Wesley Corpus

Notes On Old Testament

AuthorJohn Wesley
Typenotes
YearNone
Passage IDjw-notes-on-old-testament-667
Words371
Works of Mercy Repentance Primitive Christianity
Chapter XXIV Of Divorce, ver. 1 - 4. New - married men discharged from the war, ver. 5. Of pledges, ver. 6. 10 - 13. Of man - stealers, ver. 7. Of the leprosy, ver. 8, 9. Of daily wages, ver. 14, 15. None to be punished for another's sin, ver. 16. Of justice and mercy to the widow, fatherless and stranger, ver. 17 - 22. Some uncleanness - Some hateful thing, some distemper of body or quality of mind not observed before marriage: or some light carriage, as this phrase commonly signifies, but not amounting to adultery. Let him write - This is not a command as some of the Jews understood it, nor an allowance and approbation, but merely a permission of that practice for prevention of greater mischiefs, and this only until the time of reformation, till the coming of the Messiah when things were to return to their first institution and purest condition. May not - This is the punishment of his levity and injustice in putting her away without sufficient cause, which by this offer he now acknowledgeth. Defiled - Not absolutely, as if her second marriage were a sin, but with respect to her first husband, to whom she is as a defiled or unclean woman, that is, forbidden things; forbidden are accounted and called unclean, Jud 13:7, because they may no more be touched or used than an unclean thing. Thou shalt not cause the land to sin - Thou shalt not suffer such lightness to be practised, lest the people be polluted, and the land defiled and accursed by that means.

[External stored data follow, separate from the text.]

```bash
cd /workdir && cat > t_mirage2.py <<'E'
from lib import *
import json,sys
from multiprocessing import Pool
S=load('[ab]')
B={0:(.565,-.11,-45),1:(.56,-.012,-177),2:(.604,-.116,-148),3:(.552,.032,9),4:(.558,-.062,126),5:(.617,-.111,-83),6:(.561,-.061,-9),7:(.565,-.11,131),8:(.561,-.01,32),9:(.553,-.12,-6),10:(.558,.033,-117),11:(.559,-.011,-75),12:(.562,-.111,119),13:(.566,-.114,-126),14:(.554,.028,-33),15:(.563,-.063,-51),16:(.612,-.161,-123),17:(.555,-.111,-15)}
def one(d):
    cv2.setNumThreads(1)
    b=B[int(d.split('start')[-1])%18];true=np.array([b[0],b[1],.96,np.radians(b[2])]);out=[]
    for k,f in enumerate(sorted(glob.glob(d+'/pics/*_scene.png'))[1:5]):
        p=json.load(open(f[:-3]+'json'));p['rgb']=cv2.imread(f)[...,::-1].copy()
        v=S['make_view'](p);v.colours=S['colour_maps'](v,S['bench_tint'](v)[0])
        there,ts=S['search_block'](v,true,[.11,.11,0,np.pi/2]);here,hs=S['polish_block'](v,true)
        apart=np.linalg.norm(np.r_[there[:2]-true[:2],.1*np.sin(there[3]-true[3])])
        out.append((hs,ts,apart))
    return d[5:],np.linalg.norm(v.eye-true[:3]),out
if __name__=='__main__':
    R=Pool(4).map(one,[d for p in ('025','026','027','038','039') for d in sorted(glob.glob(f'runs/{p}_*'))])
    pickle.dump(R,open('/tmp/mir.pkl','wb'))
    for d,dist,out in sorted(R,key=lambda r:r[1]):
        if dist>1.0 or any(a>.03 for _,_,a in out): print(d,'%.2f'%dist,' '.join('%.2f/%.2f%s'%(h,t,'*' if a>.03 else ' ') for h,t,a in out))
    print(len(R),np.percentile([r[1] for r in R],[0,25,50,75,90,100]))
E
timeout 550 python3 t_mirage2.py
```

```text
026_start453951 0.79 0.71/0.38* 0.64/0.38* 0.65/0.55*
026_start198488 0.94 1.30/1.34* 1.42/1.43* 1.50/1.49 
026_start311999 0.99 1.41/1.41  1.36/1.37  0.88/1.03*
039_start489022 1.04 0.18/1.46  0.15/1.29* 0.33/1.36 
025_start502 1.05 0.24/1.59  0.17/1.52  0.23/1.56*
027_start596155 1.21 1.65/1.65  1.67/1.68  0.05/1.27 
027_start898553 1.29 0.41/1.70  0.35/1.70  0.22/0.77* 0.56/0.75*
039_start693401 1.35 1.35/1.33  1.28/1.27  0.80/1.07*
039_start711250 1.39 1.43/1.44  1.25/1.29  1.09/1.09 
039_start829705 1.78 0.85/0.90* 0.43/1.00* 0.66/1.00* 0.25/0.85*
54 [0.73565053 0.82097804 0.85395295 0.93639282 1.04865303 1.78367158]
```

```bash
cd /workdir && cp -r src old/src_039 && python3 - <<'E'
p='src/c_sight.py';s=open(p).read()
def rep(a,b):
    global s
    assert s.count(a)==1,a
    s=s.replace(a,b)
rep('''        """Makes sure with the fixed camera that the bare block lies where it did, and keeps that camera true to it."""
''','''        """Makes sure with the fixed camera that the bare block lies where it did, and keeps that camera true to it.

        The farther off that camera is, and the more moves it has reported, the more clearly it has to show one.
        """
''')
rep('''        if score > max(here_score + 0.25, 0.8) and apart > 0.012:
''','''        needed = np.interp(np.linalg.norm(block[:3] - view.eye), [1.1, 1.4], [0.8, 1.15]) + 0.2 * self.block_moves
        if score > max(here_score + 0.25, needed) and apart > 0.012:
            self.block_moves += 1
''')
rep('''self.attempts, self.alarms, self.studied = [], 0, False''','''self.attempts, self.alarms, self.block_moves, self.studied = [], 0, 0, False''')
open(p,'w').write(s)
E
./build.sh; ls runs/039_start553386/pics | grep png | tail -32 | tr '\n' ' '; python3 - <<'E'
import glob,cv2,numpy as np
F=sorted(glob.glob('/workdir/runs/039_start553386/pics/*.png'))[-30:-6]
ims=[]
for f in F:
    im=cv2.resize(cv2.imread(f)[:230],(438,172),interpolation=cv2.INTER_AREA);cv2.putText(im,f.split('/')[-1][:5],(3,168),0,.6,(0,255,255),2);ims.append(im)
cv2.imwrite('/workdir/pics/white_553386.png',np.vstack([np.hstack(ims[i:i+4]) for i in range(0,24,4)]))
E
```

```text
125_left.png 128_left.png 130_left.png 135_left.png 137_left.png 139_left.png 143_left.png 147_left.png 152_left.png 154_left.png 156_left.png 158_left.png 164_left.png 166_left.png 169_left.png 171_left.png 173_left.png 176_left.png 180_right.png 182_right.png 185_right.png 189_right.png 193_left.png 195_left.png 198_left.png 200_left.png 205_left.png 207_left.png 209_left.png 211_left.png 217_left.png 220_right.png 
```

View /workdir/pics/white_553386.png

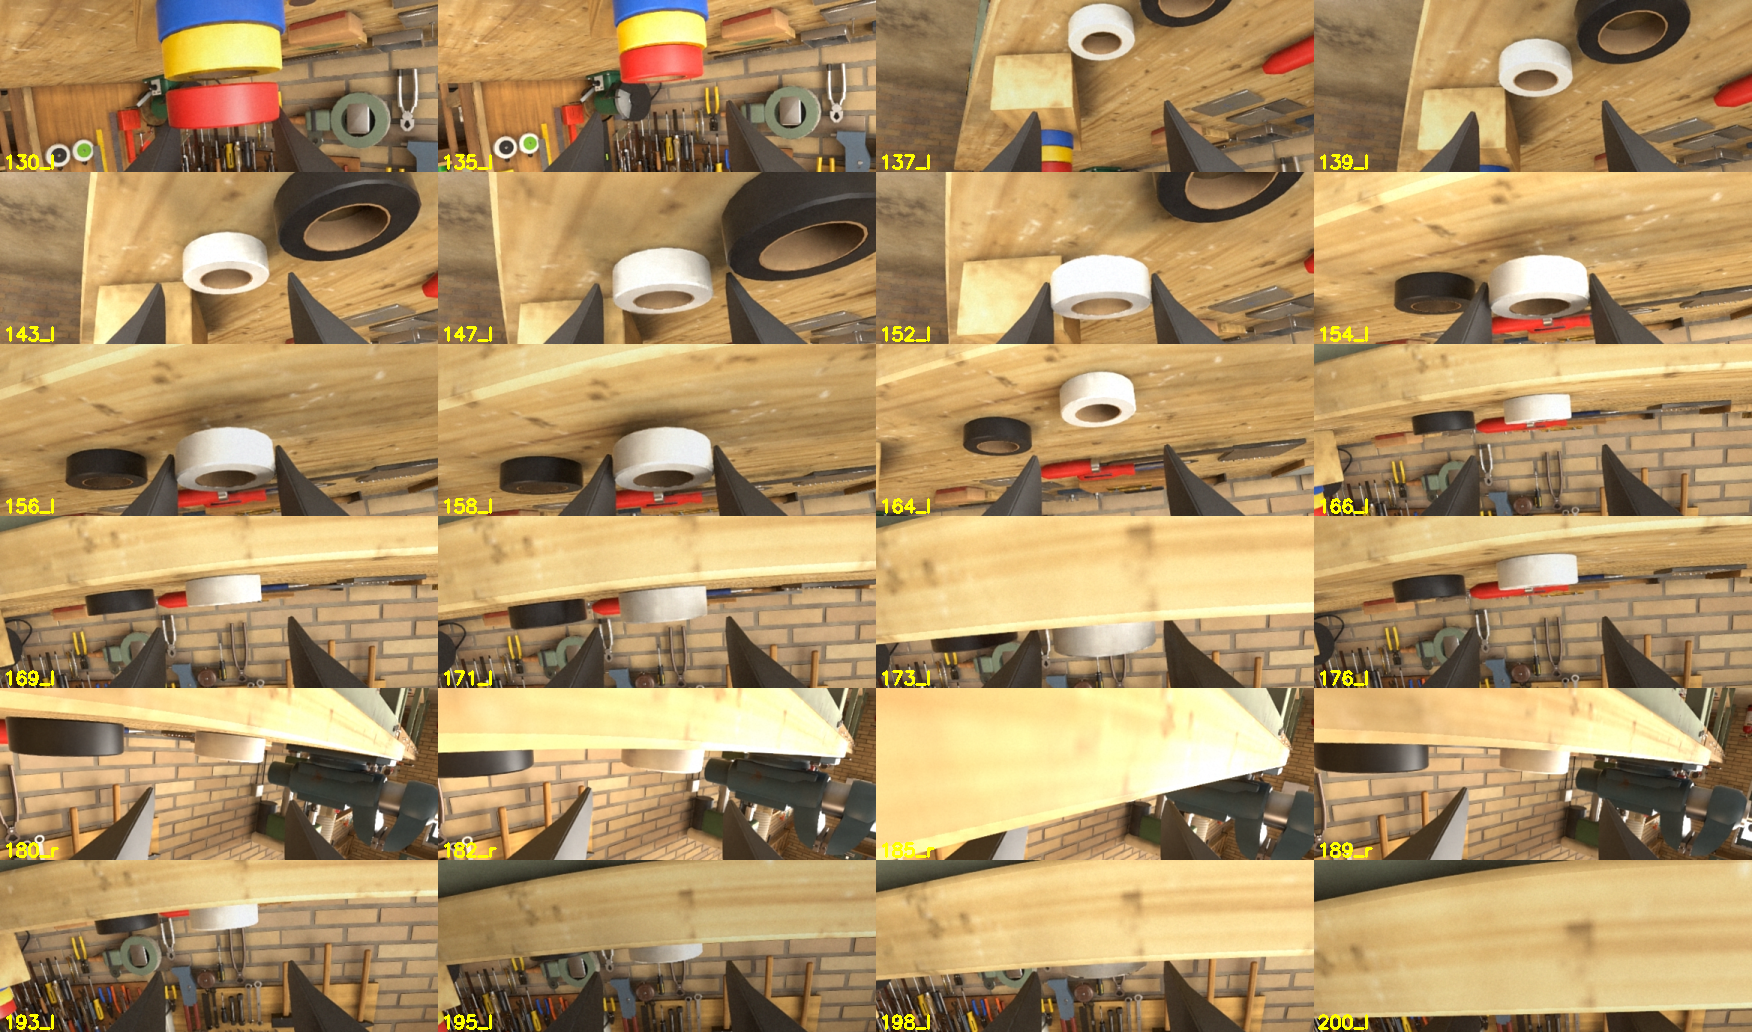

Business - Any publick office or employment, which may cause an absence from or neglect of his wife. One year - That their affections may be firmly settled, so as there may be no occasions for the divorces last mentioned. Mill - stone - Used in their hand - mills. Under this, he understands all other things necessary to get a livelihood, the taking away whereof is against the laws both of charity and prudence, seeing by those things alone he can be enabled both to subsist and to pay his debts. Life - His livelihood, the necessary support of his life.